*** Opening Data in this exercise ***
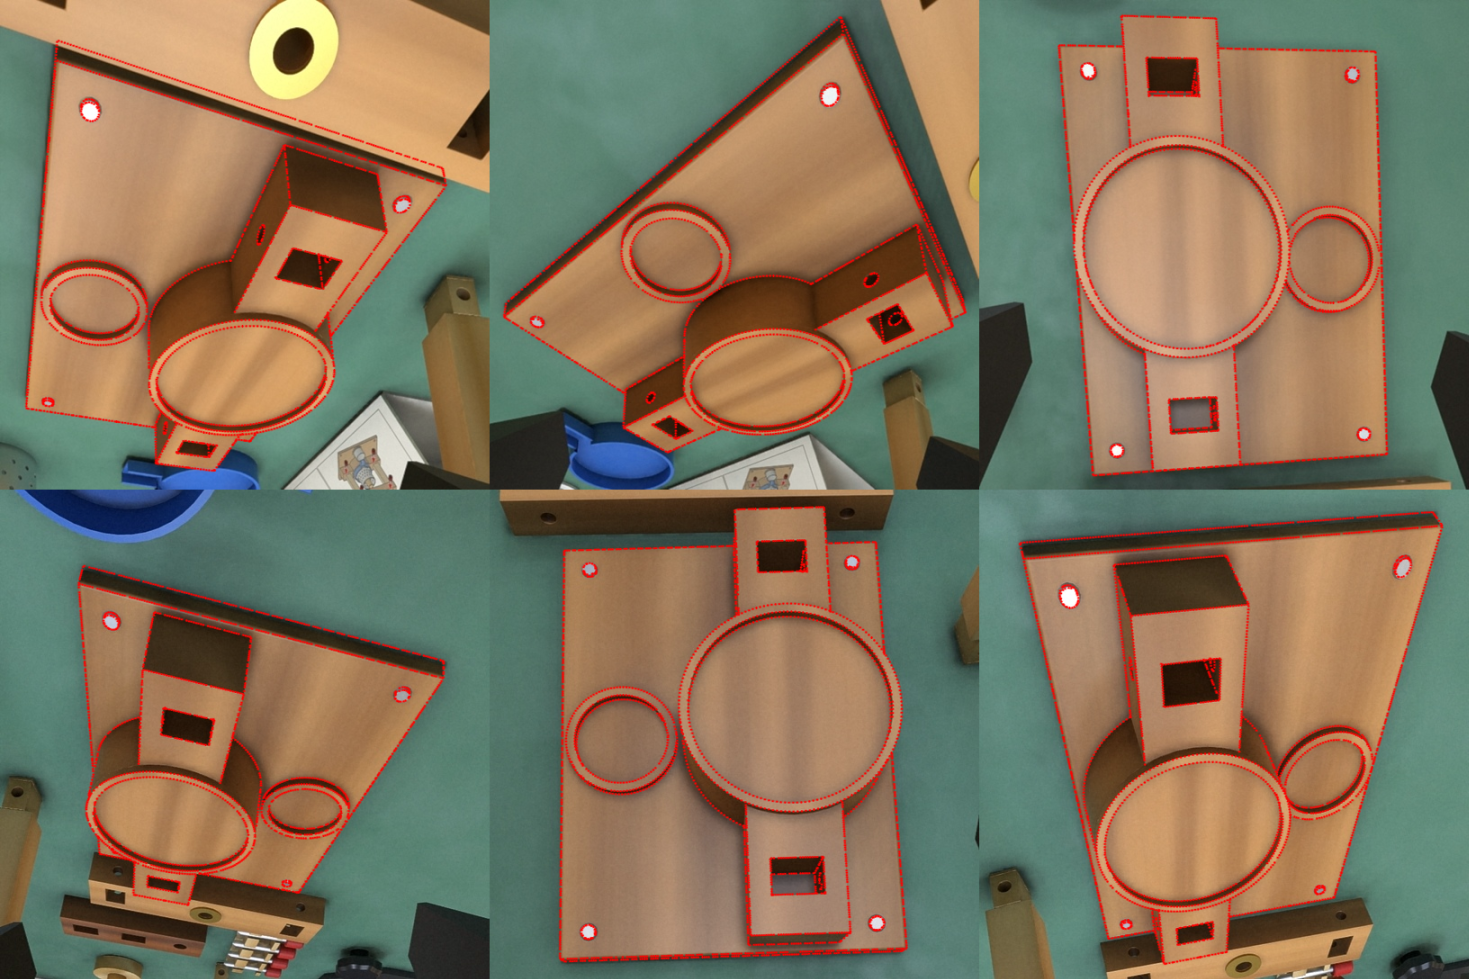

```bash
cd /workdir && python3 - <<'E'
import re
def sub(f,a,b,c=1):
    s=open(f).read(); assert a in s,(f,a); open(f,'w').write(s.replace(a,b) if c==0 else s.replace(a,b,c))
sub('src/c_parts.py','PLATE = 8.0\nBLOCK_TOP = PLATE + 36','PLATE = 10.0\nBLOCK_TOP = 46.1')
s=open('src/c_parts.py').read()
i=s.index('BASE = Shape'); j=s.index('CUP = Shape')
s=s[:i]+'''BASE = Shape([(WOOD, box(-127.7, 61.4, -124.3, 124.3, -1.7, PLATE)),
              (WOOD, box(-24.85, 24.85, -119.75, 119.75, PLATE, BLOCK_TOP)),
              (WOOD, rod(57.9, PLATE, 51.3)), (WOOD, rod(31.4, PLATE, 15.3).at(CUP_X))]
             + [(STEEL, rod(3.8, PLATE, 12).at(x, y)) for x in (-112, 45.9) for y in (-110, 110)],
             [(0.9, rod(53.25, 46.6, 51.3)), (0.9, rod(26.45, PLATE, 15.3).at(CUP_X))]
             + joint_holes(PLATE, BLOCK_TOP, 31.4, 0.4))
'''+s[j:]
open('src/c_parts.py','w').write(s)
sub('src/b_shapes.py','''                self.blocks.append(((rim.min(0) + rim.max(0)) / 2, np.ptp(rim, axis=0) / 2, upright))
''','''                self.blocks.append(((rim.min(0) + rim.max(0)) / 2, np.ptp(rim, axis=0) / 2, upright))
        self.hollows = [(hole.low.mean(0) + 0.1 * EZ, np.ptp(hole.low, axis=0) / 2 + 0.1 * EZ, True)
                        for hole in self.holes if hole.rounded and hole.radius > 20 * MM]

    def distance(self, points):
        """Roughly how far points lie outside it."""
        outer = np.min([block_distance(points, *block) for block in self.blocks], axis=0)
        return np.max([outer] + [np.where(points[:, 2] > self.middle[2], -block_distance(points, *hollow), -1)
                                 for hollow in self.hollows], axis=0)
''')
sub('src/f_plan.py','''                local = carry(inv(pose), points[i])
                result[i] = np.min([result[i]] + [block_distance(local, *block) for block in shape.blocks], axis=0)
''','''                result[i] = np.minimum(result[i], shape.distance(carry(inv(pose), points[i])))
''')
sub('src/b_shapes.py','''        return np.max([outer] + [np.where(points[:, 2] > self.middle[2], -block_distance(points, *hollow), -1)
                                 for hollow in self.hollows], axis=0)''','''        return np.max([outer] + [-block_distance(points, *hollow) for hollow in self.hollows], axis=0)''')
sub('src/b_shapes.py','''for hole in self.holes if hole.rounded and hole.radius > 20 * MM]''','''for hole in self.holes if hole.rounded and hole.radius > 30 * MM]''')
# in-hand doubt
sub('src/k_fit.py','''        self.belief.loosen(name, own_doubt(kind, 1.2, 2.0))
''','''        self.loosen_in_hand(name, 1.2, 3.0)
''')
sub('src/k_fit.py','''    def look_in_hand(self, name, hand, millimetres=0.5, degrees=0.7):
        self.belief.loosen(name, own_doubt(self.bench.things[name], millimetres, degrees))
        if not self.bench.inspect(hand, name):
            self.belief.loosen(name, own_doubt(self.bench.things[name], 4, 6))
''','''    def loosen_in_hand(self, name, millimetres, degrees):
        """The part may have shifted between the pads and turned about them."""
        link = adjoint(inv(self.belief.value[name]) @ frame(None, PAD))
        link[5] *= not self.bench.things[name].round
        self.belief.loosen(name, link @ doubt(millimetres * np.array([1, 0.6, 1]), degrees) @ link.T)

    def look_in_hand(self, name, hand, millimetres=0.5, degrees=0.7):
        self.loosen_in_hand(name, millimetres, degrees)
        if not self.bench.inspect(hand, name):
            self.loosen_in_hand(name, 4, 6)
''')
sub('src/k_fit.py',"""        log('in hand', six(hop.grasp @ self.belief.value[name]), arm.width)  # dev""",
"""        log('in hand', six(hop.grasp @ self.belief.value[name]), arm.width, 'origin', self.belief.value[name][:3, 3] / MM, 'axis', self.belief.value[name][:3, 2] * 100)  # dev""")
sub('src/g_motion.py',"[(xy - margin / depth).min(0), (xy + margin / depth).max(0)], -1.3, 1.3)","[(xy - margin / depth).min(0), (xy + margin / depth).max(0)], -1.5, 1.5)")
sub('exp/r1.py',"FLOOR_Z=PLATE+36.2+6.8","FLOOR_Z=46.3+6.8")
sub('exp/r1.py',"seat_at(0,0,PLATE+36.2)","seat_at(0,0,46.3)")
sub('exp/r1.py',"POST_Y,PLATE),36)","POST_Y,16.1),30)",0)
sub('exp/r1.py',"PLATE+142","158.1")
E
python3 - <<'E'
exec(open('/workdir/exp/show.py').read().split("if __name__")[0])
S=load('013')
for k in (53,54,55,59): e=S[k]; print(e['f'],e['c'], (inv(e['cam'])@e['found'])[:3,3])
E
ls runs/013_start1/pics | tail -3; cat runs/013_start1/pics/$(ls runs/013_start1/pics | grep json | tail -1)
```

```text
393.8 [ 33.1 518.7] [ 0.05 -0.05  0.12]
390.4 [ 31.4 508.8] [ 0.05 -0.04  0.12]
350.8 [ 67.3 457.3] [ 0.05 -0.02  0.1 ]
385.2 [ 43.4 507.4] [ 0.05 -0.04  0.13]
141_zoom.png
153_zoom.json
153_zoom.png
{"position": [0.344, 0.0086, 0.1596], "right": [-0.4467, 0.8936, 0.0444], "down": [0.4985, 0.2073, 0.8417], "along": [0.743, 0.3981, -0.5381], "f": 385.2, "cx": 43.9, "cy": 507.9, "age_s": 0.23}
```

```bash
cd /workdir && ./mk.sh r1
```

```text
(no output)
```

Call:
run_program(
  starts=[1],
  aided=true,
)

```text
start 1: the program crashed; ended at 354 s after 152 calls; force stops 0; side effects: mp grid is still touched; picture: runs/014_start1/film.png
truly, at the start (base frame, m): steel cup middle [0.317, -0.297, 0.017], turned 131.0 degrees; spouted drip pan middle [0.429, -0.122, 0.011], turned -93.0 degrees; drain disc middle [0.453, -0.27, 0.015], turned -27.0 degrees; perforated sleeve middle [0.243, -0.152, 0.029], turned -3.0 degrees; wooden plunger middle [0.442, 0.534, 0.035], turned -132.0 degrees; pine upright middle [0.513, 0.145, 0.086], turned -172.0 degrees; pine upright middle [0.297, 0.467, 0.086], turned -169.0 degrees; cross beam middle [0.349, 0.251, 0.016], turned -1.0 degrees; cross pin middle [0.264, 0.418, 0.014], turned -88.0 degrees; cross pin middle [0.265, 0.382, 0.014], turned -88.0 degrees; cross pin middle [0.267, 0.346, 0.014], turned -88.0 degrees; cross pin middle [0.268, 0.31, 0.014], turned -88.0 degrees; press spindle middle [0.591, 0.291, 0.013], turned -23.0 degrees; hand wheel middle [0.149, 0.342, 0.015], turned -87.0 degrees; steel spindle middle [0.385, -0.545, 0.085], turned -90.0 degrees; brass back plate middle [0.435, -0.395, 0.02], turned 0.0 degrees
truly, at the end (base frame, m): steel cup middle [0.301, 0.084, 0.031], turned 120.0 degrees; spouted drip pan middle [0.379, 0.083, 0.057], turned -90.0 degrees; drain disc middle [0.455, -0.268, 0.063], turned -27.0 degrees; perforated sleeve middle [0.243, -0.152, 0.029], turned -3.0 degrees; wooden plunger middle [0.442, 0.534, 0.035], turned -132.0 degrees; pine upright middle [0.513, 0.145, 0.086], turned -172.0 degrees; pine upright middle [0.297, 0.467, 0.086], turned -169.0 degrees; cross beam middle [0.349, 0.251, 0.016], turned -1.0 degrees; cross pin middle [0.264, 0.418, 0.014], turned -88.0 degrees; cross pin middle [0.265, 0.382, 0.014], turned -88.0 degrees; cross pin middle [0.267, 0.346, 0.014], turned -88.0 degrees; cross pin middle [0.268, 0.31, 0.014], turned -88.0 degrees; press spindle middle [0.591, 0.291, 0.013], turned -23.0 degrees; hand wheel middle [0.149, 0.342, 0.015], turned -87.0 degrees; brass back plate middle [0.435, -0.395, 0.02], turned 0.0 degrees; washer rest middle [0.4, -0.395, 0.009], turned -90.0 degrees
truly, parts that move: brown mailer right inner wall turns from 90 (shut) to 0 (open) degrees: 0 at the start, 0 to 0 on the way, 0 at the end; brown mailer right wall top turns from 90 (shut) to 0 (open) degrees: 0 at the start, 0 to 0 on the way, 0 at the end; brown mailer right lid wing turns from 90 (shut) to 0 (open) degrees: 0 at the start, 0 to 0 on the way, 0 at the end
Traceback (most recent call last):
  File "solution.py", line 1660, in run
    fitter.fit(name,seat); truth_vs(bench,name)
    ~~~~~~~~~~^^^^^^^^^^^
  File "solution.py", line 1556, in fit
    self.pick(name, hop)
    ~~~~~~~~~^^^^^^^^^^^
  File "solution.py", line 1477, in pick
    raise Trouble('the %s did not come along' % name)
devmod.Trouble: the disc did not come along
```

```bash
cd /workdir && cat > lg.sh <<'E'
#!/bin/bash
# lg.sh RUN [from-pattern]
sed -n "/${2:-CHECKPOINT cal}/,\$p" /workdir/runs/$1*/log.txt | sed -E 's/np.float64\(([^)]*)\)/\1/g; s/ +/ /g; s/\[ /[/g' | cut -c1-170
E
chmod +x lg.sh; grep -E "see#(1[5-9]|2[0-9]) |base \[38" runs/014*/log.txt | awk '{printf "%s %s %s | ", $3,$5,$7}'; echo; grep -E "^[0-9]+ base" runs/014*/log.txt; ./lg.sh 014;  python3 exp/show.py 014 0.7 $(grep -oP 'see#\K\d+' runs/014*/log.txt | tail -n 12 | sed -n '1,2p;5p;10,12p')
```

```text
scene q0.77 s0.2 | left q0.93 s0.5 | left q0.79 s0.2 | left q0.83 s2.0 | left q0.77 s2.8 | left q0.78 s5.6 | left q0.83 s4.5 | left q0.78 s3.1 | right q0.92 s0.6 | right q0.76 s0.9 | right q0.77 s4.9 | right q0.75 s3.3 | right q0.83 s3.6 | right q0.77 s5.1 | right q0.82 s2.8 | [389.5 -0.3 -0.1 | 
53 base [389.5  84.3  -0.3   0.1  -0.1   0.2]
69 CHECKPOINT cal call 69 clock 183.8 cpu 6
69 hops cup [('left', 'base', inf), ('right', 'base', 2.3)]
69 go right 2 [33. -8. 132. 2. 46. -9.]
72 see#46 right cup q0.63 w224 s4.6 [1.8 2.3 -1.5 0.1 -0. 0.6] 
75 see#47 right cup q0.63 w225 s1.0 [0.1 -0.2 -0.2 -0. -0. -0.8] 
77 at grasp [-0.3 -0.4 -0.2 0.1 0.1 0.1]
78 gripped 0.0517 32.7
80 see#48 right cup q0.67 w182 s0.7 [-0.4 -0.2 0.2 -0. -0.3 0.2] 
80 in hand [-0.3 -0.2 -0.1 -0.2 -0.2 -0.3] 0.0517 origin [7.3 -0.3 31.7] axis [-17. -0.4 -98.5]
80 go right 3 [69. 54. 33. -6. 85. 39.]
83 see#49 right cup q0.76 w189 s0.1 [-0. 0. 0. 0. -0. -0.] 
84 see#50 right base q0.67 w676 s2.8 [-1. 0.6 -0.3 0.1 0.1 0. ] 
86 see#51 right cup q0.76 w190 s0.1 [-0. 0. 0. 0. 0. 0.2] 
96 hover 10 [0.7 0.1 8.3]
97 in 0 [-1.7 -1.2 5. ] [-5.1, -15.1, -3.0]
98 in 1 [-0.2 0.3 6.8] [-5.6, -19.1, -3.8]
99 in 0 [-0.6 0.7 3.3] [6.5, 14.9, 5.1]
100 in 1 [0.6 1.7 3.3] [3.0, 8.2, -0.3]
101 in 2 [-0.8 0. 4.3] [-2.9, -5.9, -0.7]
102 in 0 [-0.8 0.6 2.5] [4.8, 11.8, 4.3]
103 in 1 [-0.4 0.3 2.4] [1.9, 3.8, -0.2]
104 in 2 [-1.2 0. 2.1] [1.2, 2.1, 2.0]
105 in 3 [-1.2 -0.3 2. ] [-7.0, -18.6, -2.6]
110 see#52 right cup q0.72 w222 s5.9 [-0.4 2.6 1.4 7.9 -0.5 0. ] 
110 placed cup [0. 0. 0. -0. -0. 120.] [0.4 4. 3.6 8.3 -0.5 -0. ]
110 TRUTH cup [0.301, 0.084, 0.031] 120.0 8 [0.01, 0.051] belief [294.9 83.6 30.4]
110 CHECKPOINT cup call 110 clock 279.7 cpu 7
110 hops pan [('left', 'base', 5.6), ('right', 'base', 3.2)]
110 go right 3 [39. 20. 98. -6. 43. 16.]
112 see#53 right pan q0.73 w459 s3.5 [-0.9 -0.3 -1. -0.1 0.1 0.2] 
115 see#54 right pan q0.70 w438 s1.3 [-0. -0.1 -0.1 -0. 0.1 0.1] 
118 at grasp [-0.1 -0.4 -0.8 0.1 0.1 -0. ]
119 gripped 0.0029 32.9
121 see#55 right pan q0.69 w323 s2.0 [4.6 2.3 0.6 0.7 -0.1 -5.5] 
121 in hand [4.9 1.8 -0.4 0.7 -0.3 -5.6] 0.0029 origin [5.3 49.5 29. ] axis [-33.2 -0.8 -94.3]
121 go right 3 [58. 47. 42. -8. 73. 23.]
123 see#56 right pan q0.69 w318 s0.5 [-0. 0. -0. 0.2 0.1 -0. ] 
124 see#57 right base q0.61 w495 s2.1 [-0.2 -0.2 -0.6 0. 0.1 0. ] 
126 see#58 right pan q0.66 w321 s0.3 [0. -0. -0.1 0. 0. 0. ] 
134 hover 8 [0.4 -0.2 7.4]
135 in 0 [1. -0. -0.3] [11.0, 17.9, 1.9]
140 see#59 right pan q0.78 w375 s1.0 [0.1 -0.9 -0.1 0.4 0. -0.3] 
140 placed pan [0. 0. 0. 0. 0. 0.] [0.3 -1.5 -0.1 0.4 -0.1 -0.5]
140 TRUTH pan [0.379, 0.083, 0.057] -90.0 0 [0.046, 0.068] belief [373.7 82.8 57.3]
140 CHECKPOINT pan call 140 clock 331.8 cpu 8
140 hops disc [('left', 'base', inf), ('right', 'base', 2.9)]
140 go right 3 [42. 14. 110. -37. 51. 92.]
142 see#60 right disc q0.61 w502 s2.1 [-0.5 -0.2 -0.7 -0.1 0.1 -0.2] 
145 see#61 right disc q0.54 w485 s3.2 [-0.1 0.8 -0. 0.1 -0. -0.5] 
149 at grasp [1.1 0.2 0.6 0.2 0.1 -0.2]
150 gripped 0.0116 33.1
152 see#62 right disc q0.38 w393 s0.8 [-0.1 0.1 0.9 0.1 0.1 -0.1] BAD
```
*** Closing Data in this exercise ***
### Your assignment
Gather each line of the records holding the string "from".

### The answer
truly, parts that move: brown mailer right inner wall turns from 90 (shut) to 0 (open) degrees: 0 at the start, 0 to 0 on the way, 0 at the end; brown mailer right wall top turns from 90 (shut) to 0 (open) degrees: 0 at the start, 0 to 0 on the way, 0 at the end; brown mailer right lid wing turns from 90 (shut) to 0 (open) degrees: 0 at the start, 0 to 0 on the way, 0 at the end
# lg.sh RUN [from-pattern]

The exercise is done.